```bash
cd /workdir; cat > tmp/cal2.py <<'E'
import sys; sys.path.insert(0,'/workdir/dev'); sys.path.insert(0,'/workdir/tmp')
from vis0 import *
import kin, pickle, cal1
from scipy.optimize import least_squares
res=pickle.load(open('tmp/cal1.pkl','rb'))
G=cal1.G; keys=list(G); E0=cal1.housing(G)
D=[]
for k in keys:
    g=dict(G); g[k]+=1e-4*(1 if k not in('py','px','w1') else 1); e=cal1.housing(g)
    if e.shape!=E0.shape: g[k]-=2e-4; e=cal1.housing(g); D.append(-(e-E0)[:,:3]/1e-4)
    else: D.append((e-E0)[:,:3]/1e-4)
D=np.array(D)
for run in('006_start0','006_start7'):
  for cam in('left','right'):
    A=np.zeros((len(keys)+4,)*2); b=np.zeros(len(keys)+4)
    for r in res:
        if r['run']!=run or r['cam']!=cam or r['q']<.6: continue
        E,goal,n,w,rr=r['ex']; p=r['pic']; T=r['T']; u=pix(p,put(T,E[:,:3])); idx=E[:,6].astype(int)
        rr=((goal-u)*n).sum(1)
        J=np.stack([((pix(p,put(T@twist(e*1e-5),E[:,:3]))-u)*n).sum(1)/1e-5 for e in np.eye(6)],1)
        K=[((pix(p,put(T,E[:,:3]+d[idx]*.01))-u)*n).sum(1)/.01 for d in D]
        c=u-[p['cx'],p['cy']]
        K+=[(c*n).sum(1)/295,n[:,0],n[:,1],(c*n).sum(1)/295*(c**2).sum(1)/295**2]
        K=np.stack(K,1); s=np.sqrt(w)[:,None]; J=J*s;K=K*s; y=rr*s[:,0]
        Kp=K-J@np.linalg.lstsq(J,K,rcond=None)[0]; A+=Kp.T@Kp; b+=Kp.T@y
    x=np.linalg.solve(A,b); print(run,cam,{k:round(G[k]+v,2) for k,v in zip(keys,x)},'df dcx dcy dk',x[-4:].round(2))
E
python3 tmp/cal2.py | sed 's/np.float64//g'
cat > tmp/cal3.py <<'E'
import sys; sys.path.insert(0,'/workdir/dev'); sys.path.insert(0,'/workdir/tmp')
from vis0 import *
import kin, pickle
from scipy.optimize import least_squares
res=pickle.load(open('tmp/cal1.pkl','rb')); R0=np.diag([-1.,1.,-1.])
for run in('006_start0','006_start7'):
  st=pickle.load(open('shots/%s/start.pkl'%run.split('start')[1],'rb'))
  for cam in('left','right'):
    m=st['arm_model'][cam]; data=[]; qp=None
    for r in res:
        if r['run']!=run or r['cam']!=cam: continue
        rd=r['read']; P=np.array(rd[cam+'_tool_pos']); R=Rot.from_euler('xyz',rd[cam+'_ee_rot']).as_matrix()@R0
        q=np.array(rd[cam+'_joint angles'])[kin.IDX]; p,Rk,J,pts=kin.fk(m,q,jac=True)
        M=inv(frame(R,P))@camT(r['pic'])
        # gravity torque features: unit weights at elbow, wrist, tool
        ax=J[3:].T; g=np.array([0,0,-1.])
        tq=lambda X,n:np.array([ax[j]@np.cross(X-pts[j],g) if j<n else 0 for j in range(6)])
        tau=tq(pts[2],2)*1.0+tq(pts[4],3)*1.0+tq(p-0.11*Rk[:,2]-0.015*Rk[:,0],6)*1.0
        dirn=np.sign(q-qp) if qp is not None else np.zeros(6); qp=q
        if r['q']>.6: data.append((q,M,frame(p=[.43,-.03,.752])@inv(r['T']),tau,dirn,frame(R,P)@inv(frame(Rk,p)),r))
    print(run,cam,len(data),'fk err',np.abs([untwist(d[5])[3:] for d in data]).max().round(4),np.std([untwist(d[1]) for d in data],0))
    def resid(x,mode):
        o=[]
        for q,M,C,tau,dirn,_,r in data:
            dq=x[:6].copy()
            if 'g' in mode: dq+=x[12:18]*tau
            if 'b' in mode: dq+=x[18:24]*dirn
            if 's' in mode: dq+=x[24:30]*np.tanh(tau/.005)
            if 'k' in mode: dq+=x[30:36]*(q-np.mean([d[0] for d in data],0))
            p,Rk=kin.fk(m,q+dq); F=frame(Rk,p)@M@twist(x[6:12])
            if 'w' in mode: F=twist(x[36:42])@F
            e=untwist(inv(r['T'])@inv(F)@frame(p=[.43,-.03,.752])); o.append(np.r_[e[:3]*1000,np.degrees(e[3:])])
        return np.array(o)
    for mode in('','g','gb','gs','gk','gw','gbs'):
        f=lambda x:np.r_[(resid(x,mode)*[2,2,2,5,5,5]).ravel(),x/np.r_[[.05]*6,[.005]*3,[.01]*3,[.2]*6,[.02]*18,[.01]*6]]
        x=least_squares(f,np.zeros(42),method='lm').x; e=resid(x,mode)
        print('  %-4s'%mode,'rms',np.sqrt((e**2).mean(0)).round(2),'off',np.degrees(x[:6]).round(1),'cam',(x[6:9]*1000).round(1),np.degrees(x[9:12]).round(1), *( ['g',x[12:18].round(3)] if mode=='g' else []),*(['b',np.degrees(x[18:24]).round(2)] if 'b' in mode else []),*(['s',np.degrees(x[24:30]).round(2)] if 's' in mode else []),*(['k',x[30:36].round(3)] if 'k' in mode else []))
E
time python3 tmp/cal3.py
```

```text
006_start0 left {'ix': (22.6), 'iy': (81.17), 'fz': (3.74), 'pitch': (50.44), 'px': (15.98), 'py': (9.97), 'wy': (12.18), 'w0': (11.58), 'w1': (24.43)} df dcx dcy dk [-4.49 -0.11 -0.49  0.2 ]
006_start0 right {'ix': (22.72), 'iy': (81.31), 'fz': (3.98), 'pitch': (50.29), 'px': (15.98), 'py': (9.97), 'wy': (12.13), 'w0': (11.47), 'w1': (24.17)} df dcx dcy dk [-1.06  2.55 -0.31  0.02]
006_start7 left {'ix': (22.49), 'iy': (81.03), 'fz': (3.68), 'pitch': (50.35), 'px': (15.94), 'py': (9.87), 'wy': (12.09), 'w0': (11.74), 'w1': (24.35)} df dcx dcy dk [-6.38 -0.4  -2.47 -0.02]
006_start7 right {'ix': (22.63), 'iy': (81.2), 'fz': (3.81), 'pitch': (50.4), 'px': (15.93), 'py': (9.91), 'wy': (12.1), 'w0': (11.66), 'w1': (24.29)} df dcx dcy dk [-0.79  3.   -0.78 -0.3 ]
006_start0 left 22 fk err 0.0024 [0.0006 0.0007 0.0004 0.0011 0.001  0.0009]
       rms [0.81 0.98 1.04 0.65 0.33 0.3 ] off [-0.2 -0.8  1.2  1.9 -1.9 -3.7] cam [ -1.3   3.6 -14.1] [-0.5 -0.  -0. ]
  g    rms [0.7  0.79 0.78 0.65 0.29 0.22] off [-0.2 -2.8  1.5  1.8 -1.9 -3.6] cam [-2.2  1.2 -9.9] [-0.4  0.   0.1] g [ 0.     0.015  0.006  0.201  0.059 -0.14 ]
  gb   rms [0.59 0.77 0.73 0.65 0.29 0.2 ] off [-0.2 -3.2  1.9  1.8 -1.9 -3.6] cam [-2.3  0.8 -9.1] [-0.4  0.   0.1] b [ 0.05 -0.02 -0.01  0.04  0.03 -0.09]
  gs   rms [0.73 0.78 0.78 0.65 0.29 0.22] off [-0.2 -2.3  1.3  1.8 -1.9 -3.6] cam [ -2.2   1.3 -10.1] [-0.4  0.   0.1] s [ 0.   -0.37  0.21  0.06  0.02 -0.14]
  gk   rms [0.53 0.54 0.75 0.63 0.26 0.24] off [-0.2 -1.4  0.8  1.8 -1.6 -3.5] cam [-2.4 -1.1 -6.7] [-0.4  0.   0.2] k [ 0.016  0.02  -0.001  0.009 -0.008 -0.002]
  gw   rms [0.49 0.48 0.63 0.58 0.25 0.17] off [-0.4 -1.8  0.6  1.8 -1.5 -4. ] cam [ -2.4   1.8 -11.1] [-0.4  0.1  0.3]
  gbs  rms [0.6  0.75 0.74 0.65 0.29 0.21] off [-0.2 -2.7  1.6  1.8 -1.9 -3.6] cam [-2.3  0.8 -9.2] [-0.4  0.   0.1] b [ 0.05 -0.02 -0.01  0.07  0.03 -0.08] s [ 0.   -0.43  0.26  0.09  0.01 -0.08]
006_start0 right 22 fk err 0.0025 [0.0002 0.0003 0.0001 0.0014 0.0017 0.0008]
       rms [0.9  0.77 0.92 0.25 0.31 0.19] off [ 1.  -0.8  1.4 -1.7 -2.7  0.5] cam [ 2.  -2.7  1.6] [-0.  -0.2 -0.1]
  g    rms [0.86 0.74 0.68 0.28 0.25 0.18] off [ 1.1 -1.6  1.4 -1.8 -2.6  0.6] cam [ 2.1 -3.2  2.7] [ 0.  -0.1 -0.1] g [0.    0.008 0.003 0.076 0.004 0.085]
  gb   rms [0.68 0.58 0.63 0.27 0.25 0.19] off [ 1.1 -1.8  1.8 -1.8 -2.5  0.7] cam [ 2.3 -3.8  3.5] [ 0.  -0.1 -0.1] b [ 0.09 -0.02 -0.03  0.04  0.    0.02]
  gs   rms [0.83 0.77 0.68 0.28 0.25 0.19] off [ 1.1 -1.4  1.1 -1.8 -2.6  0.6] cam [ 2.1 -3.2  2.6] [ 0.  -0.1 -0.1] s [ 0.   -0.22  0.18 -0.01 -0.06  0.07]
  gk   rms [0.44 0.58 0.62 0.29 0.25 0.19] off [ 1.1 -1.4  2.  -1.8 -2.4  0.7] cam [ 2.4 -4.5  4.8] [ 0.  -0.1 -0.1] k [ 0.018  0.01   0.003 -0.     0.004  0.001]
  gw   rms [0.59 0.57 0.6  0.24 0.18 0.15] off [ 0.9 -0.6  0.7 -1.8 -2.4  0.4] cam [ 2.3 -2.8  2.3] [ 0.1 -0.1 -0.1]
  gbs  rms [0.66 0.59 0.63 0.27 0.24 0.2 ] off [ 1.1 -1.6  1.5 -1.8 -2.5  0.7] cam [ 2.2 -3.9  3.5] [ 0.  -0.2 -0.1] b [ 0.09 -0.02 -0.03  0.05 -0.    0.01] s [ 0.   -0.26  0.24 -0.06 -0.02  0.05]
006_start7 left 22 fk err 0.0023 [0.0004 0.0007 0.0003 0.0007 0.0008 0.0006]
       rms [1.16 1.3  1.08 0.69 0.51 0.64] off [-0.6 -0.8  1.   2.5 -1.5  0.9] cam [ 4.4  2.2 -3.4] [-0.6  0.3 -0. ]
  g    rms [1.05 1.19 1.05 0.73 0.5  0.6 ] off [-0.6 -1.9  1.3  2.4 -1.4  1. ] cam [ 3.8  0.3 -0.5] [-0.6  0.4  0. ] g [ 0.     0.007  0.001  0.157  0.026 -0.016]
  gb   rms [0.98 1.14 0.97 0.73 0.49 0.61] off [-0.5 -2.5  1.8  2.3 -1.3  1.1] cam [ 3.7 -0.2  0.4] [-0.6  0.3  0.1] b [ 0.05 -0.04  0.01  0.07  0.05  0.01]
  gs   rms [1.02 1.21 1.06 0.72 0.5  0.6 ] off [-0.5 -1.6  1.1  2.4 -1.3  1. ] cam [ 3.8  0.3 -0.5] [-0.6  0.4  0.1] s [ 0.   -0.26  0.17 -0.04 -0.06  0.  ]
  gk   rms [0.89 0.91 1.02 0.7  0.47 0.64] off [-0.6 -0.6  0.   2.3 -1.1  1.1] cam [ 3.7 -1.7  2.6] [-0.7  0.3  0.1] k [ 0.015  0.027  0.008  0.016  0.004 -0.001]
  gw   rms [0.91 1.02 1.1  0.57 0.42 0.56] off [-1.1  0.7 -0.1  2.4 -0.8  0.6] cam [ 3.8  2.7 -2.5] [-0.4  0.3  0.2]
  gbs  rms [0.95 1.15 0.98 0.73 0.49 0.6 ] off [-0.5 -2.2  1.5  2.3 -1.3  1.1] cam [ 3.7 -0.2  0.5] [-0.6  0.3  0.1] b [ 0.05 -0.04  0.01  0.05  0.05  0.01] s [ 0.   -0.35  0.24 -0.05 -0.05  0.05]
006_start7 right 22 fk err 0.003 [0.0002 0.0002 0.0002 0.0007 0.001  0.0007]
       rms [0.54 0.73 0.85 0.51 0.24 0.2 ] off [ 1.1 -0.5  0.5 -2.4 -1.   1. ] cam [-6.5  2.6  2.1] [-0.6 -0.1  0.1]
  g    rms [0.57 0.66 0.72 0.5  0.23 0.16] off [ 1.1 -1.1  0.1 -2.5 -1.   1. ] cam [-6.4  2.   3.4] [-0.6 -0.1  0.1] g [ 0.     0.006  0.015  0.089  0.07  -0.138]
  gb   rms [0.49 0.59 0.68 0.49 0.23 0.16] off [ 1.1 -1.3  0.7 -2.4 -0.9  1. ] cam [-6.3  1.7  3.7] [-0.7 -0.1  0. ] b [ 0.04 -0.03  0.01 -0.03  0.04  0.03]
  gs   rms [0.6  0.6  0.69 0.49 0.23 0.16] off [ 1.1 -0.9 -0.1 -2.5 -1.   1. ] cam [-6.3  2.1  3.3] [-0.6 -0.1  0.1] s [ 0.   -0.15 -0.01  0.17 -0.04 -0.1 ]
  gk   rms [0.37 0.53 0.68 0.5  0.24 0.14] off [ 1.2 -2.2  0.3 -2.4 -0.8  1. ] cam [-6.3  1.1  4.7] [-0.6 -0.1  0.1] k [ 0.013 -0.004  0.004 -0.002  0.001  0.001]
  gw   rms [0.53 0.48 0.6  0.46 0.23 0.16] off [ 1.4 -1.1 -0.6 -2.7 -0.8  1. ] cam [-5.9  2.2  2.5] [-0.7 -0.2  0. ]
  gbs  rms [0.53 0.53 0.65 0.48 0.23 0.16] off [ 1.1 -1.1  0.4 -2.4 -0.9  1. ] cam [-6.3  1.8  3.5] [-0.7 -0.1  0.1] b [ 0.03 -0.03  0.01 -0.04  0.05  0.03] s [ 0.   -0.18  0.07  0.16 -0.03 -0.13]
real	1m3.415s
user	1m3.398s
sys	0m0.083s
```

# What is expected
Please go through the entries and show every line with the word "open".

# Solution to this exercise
res=pickle.load(open('tmp/cal1.pkl','rb'))
res=pickle.load(open('tmp/cal1.pkl','rb')); R0=np.diag([-1.,1.,-1.])
  st=pickle.load(open('shots/%s/start.pkl'%run.split('start')[1],'rb'))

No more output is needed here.